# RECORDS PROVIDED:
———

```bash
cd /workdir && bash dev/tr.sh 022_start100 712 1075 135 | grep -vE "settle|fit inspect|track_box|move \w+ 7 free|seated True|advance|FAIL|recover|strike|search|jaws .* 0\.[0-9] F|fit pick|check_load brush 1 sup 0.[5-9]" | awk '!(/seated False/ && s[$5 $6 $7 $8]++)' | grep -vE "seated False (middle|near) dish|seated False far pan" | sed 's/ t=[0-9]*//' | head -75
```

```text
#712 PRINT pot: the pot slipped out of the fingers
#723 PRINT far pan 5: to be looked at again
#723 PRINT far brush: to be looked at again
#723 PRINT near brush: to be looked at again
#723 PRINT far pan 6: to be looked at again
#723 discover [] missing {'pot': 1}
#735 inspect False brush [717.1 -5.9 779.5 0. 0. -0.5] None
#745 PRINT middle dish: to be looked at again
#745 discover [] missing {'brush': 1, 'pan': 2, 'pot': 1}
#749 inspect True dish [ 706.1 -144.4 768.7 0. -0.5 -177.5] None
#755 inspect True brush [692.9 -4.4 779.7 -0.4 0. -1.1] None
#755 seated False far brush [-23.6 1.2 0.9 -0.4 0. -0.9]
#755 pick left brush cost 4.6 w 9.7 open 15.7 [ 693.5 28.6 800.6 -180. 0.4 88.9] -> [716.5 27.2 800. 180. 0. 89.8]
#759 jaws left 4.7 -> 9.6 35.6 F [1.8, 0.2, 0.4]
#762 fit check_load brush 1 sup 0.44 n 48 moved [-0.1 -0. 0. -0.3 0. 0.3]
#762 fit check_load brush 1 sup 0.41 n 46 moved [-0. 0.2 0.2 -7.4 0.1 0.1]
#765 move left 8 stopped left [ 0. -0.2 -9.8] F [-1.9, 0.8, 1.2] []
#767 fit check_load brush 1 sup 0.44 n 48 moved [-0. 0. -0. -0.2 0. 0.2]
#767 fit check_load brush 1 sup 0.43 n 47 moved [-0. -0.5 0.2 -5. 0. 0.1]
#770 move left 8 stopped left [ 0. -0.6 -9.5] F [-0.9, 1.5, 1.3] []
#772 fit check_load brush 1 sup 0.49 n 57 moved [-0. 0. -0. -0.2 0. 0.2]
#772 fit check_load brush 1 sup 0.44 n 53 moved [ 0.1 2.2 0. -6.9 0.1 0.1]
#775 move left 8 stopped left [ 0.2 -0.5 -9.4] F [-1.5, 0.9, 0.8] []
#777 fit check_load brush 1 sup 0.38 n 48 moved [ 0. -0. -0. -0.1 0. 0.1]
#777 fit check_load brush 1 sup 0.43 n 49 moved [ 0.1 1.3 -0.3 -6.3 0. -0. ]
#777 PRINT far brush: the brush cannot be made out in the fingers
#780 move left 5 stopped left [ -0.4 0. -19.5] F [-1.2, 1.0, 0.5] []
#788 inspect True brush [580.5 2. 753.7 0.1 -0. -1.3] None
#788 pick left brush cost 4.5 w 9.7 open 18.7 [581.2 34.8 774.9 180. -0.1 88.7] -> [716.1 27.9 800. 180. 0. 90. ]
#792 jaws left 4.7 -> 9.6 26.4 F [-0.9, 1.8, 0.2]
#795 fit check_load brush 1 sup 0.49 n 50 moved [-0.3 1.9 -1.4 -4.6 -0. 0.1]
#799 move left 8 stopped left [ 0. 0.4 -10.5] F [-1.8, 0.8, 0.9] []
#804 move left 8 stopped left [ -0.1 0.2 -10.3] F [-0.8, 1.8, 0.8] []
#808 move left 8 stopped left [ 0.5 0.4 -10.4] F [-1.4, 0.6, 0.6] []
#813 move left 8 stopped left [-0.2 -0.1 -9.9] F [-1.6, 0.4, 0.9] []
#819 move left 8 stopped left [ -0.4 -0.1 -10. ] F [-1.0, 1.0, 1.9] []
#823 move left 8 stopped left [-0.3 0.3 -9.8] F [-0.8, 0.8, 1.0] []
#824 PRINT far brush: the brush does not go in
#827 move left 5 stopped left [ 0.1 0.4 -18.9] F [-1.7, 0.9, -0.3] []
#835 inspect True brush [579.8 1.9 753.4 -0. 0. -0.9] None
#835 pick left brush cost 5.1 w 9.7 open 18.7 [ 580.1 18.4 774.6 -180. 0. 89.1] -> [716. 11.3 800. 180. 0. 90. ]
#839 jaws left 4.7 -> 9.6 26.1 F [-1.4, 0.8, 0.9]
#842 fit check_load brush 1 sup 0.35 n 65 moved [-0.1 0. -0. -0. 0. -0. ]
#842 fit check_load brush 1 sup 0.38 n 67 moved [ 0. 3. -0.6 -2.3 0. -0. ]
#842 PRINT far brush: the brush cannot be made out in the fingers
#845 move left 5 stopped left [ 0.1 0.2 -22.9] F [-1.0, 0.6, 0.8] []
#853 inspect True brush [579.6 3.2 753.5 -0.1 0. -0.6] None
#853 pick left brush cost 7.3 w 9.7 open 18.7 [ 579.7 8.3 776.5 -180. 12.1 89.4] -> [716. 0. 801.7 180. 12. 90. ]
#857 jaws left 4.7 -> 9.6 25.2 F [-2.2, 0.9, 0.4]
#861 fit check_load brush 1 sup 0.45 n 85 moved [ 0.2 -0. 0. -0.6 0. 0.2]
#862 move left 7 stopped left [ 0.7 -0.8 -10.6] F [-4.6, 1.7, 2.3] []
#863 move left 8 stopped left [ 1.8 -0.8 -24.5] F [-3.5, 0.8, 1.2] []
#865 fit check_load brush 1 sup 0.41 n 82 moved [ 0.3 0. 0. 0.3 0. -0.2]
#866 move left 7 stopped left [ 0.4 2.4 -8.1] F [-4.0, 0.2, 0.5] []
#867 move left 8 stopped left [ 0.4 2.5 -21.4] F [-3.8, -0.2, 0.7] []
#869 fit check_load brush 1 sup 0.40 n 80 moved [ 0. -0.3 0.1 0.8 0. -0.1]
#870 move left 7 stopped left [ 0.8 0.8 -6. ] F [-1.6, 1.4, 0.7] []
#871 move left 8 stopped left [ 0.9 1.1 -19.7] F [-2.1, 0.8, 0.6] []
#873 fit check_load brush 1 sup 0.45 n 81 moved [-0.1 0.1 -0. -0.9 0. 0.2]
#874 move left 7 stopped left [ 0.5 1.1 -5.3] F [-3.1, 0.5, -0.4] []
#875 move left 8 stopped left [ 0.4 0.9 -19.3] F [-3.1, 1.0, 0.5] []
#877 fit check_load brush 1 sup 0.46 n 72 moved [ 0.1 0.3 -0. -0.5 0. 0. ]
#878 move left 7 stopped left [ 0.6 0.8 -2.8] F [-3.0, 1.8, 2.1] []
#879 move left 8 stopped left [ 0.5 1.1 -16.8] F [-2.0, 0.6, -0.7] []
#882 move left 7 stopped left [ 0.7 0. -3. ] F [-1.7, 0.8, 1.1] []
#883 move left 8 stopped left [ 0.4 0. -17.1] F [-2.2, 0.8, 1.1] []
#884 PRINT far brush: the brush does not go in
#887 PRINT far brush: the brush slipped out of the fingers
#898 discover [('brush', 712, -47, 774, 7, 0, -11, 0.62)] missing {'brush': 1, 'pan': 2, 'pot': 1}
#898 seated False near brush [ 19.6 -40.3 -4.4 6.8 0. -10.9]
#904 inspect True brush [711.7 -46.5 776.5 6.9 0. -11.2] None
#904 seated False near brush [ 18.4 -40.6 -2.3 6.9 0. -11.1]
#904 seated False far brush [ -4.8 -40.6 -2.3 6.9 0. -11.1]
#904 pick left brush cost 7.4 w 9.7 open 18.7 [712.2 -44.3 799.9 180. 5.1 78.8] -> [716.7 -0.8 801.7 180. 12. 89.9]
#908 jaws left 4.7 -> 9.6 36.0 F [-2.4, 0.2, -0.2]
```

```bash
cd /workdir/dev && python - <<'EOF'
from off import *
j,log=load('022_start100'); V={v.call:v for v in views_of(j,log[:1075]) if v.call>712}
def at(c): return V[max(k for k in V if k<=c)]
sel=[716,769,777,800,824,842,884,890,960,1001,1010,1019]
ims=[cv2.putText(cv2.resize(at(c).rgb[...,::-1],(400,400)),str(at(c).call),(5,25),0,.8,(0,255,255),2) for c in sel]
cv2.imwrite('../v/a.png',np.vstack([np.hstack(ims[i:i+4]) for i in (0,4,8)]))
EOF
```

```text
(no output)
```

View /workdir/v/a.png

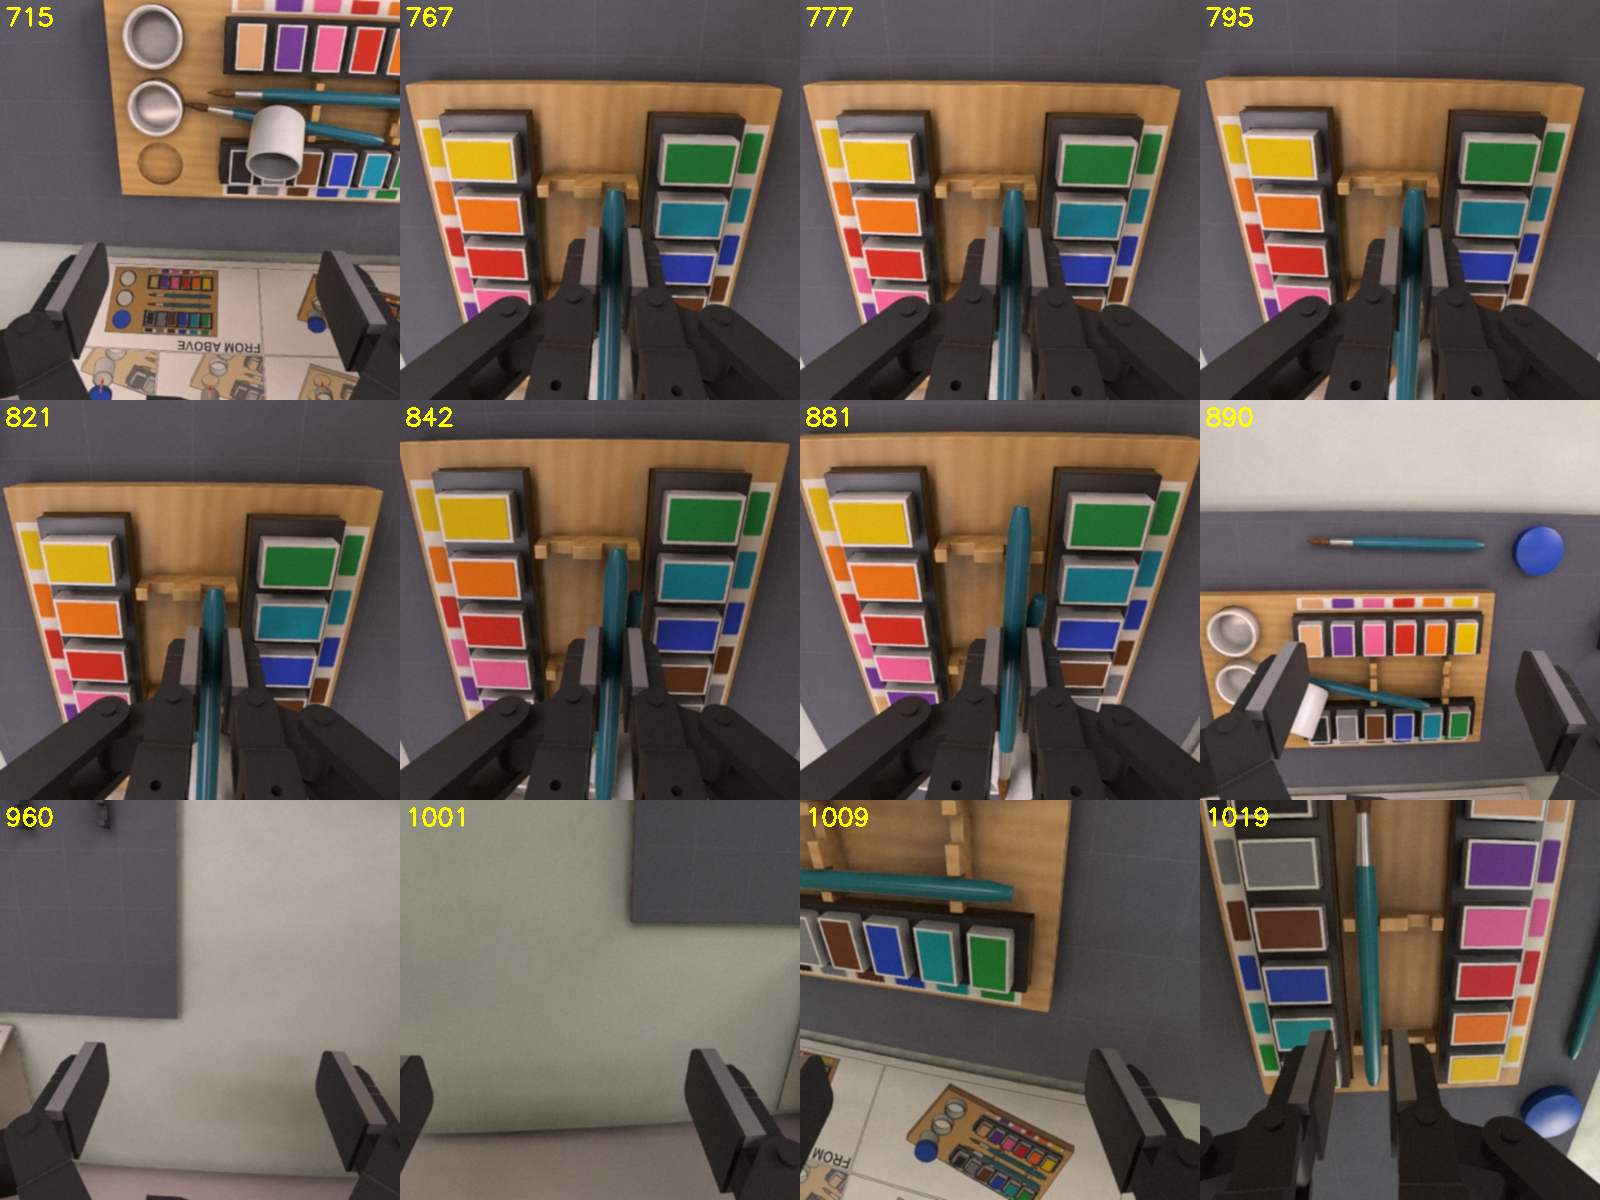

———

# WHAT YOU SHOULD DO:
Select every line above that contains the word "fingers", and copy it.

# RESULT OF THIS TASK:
#712 PRINT pot: the pot slipped out of the fingers
#777 PRINT far brush: the brush cannot be made out in the fingers
#842 PRINT far brush: the brush cannot be made out in the fingers
#887 PRINT far brush: the brush slipped out of the fingers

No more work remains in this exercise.